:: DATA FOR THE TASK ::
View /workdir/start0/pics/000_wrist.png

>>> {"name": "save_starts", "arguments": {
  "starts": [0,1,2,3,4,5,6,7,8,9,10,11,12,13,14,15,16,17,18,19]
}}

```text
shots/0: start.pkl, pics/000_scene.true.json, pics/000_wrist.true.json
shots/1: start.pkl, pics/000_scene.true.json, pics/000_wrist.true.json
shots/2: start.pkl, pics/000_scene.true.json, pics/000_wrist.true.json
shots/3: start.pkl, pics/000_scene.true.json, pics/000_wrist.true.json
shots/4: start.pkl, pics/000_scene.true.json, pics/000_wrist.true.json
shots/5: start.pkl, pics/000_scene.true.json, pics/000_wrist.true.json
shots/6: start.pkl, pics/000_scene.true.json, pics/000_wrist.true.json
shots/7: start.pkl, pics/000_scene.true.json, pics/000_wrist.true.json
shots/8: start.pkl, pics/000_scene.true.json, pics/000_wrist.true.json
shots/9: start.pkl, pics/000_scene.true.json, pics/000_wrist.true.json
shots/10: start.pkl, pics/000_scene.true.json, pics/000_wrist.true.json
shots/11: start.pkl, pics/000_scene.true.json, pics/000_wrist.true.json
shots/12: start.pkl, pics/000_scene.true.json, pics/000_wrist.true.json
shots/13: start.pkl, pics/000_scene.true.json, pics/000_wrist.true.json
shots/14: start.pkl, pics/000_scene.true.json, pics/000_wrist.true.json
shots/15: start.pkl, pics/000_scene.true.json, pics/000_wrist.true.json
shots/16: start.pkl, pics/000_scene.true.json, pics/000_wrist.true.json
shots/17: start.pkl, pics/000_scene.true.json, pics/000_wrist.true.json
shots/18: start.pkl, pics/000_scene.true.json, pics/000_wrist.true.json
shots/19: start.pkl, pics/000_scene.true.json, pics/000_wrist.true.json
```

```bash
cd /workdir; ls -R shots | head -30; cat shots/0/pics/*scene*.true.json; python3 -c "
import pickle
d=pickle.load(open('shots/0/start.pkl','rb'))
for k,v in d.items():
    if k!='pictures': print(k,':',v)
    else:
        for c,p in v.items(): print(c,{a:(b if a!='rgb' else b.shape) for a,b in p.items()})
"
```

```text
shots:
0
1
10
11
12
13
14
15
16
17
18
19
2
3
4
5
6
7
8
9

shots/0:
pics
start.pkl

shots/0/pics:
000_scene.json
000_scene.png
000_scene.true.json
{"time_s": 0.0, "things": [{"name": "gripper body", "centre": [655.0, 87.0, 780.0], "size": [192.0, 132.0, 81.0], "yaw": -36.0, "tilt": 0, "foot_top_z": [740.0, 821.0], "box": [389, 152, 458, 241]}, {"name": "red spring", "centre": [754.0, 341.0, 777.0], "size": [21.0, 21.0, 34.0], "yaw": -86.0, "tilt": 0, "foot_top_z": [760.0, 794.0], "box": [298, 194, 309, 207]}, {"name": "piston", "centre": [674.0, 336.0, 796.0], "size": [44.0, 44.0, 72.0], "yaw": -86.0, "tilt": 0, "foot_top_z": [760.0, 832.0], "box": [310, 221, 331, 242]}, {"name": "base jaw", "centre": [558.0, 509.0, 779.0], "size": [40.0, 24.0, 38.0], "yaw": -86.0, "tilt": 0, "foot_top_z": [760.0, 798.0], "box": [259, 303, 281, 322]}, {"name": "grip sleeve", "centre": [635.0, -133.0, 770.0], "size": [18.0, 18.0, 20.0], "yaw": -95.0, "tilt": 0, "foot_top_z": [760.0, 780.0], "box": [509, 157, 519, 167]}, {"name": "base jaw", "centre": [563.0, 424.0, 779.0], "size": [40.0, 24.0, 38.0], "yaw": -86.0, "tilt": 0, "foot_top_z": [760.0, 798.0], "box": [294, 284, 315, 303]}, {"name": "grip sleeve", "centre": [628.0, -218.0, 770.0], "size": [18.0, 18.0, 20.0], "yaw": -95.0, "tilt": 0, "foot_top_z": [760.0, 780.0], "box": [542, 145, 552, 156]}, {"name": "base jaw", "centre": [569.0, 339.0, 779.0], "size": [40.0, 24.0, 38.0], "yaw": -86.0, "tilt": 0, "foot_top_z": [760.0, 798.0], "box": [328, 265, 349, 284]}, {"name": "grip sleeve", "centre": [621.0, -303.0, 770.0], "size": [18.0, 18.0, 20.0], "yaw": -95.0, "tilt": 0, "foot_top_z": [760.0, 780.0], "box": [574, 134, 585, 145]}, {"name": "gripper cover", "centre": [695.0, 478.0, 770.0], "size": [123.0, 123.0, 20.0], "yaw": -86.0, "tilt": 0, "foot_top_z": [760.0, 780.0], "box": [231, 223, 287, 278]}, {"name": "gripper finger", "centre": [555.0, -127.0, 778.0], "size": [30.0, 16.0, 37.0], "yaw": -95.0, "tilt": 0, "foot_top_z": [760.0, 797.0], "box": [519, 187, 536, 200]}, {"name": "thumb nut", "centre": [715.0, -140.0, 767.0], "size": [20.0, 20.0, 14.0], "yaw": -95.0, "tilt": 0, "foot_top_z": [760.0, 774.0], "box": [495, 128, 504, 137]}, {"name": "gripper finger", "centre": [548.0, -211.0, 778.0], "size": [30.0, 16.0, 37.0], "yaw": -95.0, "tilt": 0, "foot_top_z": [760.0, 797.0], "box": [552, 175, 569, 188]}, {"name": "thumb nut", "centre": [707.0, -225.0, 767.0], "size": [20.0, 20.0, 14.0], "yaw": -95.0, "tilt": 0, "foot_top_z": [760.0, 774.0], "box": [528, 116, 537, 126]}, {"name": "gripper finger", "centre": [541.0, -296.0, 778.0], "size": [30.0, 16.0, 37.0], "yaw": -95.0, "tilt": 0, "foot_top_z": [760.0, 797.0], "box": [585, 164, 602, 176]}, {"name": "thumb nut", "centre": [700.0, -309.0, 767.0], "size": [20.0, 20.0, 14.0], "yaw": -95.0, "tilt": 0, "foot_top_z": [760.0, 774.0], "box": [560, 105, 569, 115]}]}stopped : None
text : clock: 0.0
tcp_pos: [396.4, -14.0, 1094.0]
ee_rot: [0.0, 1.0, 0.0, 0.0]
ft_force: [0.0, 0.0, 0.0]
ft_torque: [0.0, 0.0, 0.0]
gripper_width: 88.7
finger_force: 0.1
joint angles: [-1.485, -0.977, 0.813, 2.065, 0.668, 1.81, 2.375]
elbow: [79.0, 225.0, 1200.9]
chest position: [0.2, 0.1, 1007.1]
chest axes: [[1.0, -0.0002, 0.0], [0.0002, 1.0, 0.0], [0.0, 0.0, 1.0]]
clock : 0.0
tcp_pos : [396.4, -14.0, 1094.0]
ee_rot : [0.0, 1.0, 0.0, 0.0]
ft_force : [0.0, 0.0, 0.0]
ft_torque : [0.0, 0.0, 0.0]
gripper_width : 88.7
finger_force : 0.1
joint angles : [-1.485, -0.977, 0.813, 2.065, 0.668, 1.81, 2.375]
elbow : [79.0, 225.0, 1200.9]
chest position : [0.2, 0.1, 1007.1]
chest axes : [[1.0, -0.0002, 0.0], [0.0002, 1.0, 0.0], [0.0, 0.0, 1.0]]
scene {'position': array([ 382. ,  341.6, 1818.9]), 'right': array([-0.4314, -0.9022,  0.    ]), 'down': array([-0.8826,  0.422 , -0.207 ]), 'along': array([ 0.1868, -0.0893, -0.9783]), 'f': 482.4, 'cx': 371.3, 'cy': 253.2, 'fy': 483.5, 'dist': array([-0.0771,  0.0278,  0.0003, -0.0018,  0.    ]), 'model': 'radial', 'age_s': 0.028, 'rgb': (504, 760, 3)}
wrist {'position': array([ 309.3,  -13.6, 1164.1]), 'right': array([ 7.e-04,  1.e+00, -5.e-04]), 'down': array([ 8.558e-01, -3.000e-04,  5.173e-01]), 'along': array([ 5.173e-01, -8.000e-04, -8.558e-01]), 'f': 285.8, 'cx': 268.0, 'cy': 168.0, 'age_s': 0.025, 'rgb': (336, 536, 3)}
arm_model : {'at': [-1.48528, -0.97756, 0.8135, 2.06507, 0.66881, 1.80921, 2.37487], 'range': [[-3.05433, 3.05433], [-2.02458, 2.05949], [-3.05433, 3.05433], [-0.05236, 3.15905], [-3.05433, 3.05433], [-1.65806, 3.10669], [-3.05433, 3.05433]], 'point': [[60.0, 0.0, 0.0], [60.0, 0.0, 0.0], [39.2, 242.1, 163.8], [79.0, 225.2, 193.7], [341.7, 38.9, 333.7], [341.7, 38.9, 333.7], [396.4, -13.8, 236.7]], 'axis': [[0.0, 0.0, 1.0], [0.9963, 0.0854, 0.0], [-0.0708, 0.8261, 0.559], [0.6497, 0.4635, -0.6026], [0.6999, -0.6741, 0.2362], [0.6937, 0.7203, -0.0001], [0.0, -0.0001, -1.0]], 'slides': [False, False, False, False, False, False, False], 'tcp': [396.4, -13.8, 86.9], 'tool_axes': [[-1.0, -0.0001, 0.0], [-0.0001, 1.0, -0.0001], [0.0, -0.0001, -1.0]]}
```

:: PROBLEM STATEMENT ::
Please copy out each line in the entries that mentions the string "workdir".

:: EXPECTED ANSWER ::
View /workdir/start0/pics/000_wrist.png
cd /workdir; ls -R shots | head -30; cat shots/0/pics/*scene*.true.json; python3 -c "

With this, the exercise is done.